Let it go

"Getting rid of some albatrosses in the current government would give the people some hope."


That report of the biggest contraction of the economy, by 16.5 percent in the second quarter when we were on varying degrees of lockdowns, came as a jolt from out of the long dark night of this pandemic.

Everyone expected figures lower than the first quarter, but 16.5 percent was way too low.  And even the most optimistic can no longer accept assurances from our economic managers that the worst is over and there would be a bounce upward by this third quarter.  Truth is, these are also the “lean months” when agricultural production is down, and food prices are up due to logistical problems brought about by heavy rains, floods and typhoons.

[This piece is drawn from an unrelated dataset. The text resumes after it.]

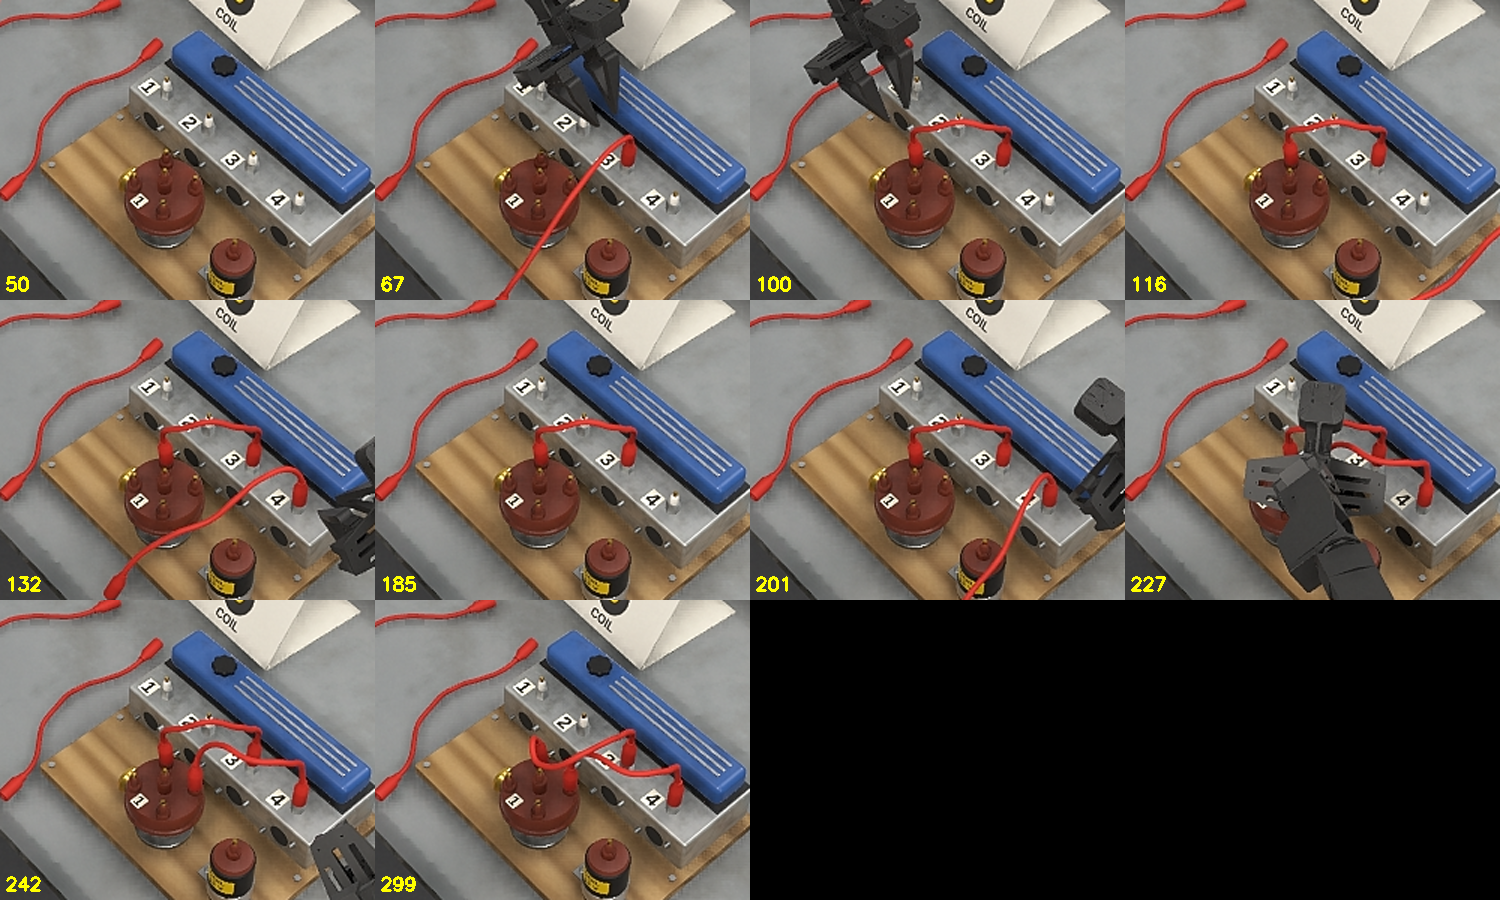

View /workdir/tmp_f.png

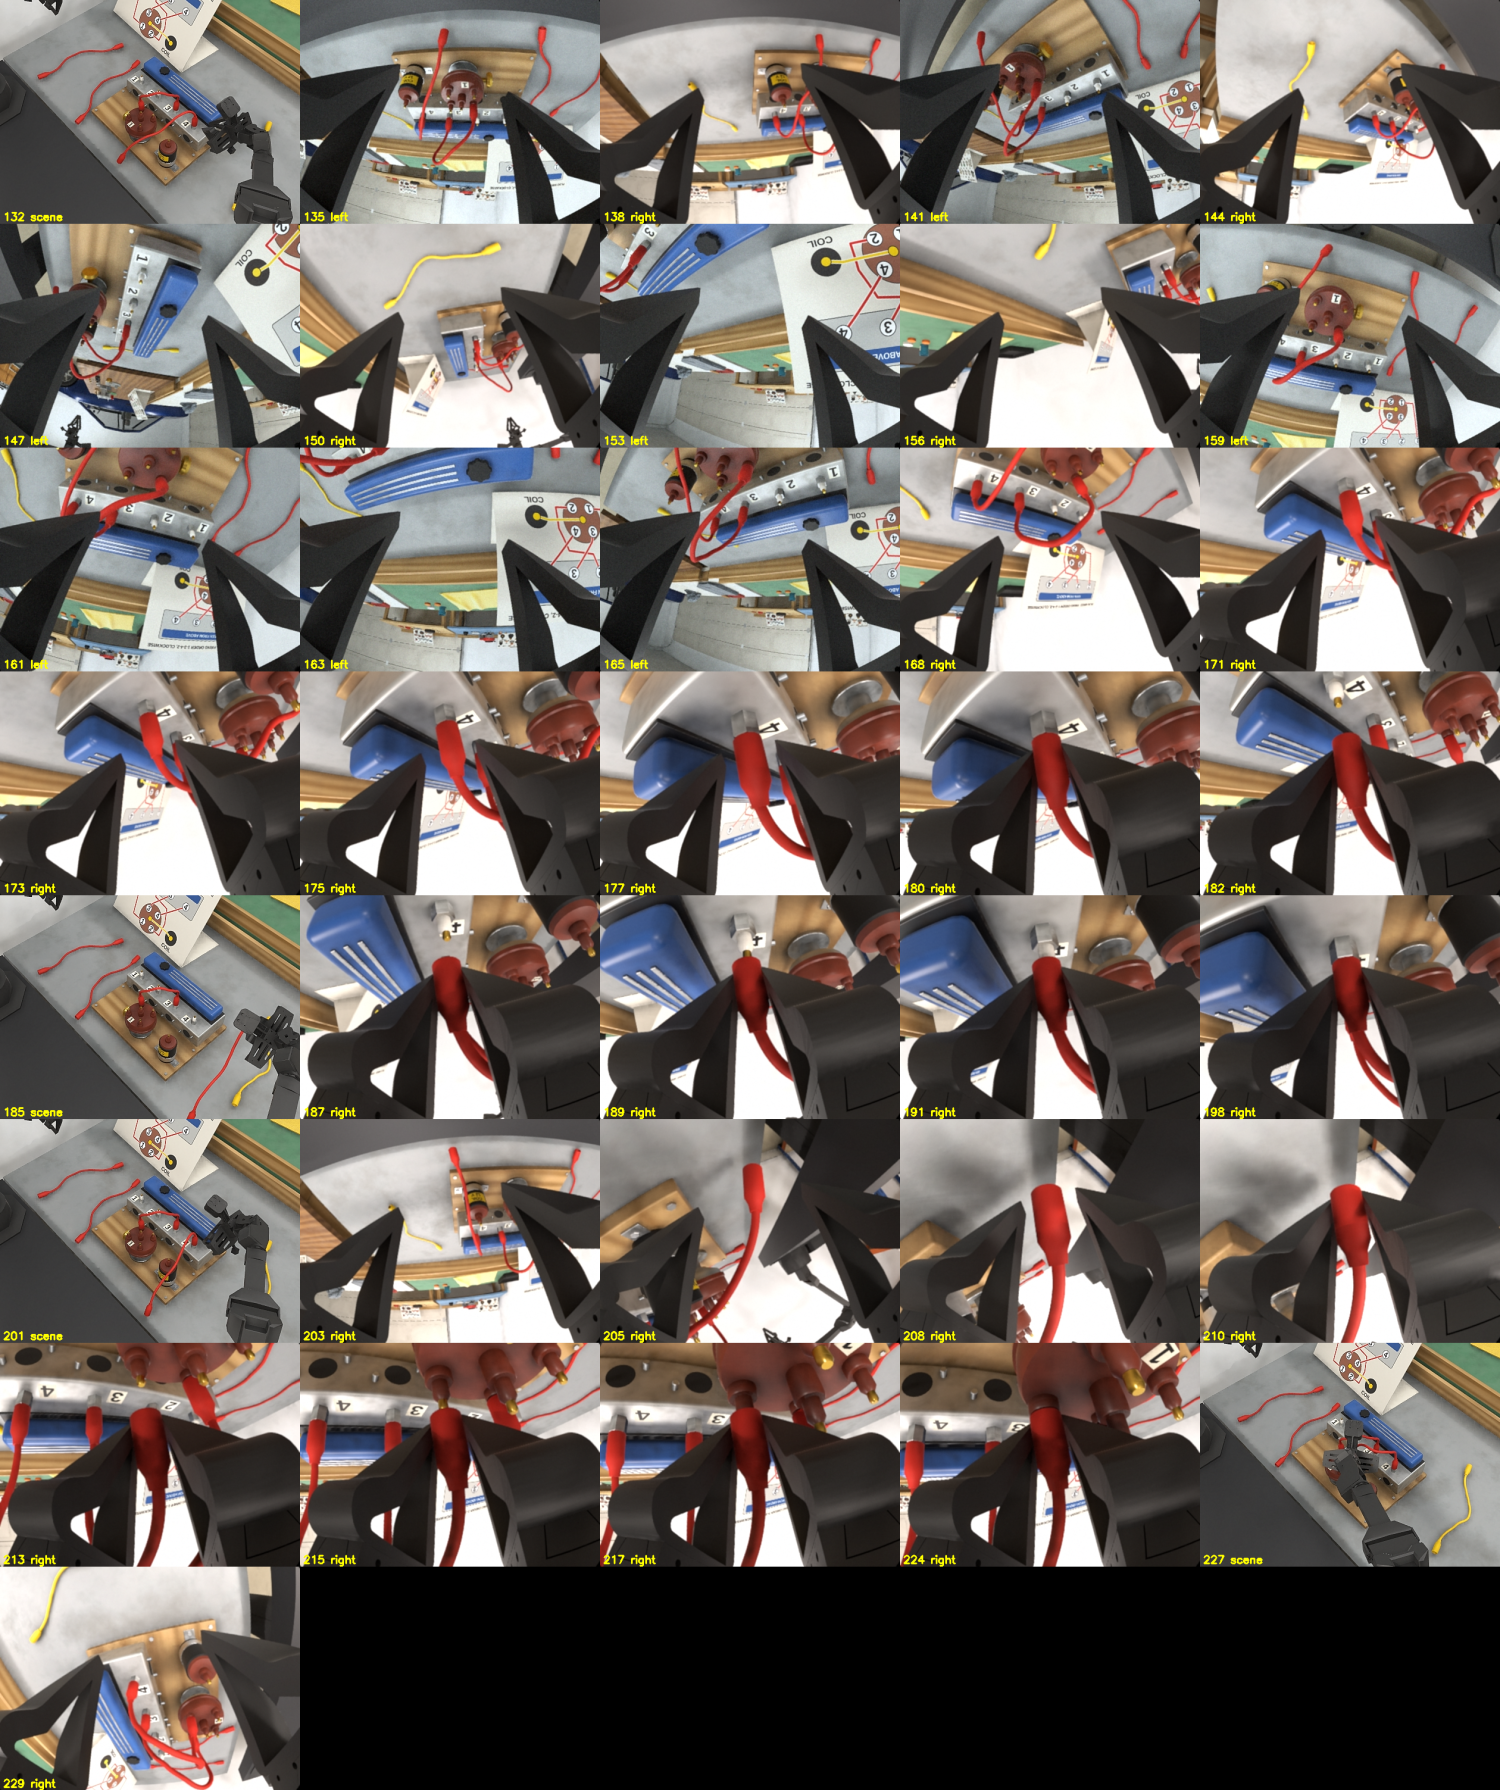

It is good that agriculture rose by 1.6 perent in the second quarter, which should be a good sign after a long drought in agricultural performance, mostly man-made, as in caused not just by El Nino or other climate disturbances, but by official indifference, neglect and incoherent policies. Mercifully, the President had put a new man to the task, and over the last year which was his first, policies and programs have become sensible. We can only pray that these are sustained over the long haul, especially in these difficult times.

Everything else went southwards, with manufacturing down by negative 23 percent and services by negative 16 percent.  This is directly traceable to the lockdowns in the most productive regions of the country, particularly NCR and Regions 3 and 4.  Now with the pandemic getting worse by the day, relief is not around the corner.  Not this year anyway, and not until a vaccine is produced and available.  Neither does a strong peso bring any satisfaction to people whose remittances from family working abroad have been shaved off two or three pesos to the dollar, nor would such exchange rate have much impact on inflation.

Certainly, not until the vaccine comes around would people come out and celebrate. 

Until then, recession will continue to depression.

* * *

It must be so depressing even to the people in the palace, especially to the President who bears the brunt of wondering how in God’s name we can give relief to a suffering people driven to hunger and despair about their immediate future.

With an economy among the most robust in Asia, a turn-around in the internecine strife in Mindanao, a military in high spirits, and the highest approval rating for all presidents since surveys became quarterly public, President Rodrigo Roa Duterte never expected this calamity to hit his government in the last two years of his administration.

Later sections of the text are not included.